Говорят, Антоний влюбился в Клеопатру с первого взгляда. Об этой женщине исстари слагают легенды, но, увы, всё, что исходит от человека, как правило, далеко от истины…
Дочь наложницы о царстве и не мечтала. В детстве она любила прогулки по саду, великолепному дворцовому саду с тенистыми аллеями и зелеными лужайками, где был пруд с золотыми рыбками. Она подолгу наблюдала за ними, забывая обо всем на свете, но, увидев свое отражение в зеркале кристально чистой воды, девочка вздыхала и огорчалась. Природа, к несчастью, не наделила ее красотою, которой славились дочери востока. Чересчур большие глаза, выступающий подбородок и нос с горбинкой, – слишком много в ее облике было мужского, унаследованного от венценосного отца Птолемея. Девочка, сознавая свое уродство, бежала от навязчивых мыслей в Александрийскую библиотеку, часами просиживая в экседре за чтением сочинений древних мыслителей. Тысячи свитков папируса… Ее никто не учил. Она всё постигала сама, освоила ряд языков и в совершенстве познала греческую философию: ее мыслями владели идеи Платона о воспитании благочестивого правителя, бесстрашие перед лицом смерти Сократа, учение о переселении душ пифагорейцев. Девочка, не блиставшая красотой, подавала большие надежды в науке. Но однажды всё изменилось…

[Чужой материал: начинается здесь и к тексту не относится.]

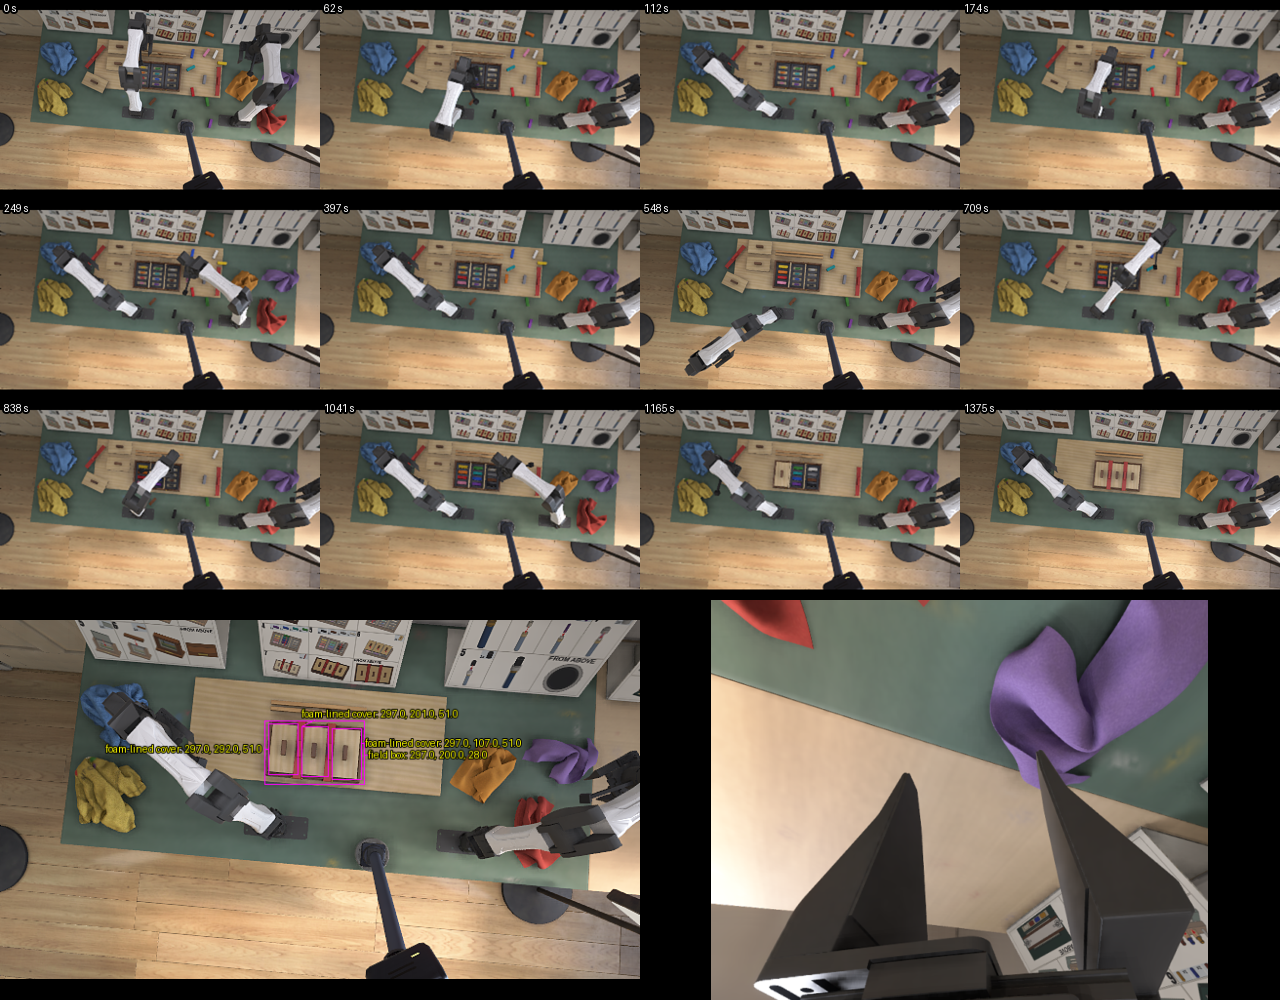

В тот день в покоях царских было необычайно душно, и девочка под присмотром няньки вышла в сад. В легких сандалиях она побежала по траве, чтобы схорониться от жары под сенью ветвистого теревинфа, – там, где было ее любимое место. Служанка замешкалась и вдруг услышала пронзительный крик. Она подбежала к упавшей девочке и успела заметить чешуйчатое тело змеи, уползающей за дерево. Девочка сидела на траве и глазами, полными ужаса, рассматривала свою ногу, где виднелись два крохотных пятнышка – то был след змеиного укуса. Служанка, завопив на всю округу, бросилась во дворец с криками: «На помощь!» Девочка осталась совсем одна. Она чувствовала, как холодеют ее ноги, как нечто пугающее растекается по ее телу, хватает за горло, мешает дышать… «Радуйтесь! Пречистая родила. Свет победил!» – молнией перед глазами девочки проносились воспоминания о ее короткой жизни, в которой самой яркой страницей осталось торжество со дня рождения бога солнца. Она распласталась на траве, – дышать становилось все тяжелее, хрип вылетел из груди ее, когда внезапно послышались тяжелые шаги… Некто, лицо которого заслонял образ змеи, наклонился над страдающей, задыхающейся девочкой. Прозвучал притворно-ласковый голос: «Клеопатра, хочешь жить?» Выпучив глаза, девочка смотрела на незнакомца, не будучи в силах произнести ни слова. «Если да, то кивни», – сказал незнакомец. «Да, да, да. Я хочу жить. Я так люблю жизнь!» – говорили глаза девочки. Она наклонила голову и вскоре почувствовала холодное, как чешуйки змеи, прикосновение, а затем наступило забытье. Во сне девочка увидела того же незнакомца со змеиной головой. Она, приняв его за божество, пала перед ним на колени и услышала его веселый громкий смех. Змея высунула свой раздвоенный язык и проговорила: «Я спас твою жизнь, и отныне она принадлежит мне. Я всегда буду рядом с тобой, я буду подсказывать тебе, давать советы. И если будешь меня слушаться, обретешь власть над мужчинами, которая не снилась даже Нефертити и Елене Спартанской. Но ты, если хочешь, можешь отказаться и вернуть все, как было. Смерть избавит тебя от страдания». «Я хочу жить, я хочу быть красивой, я хочу, чтобы меня любили», – сказала Клеопатра. И мир погрузился во тьму. Она очнулась в шелковой постели под расшитым золотом балдахином и властно крикнула слугам:
– Приготовьте мне ванну из лепестков роз… Нет, я хочу искупаться в молоке. Молоко полезно коже…
Вскоре в спальню дочери вошел ее отец – Птолемей. Его бритая голова, покрытая платком с золотыми и синими полосками, вызвала улыбку на лице Клеопатры.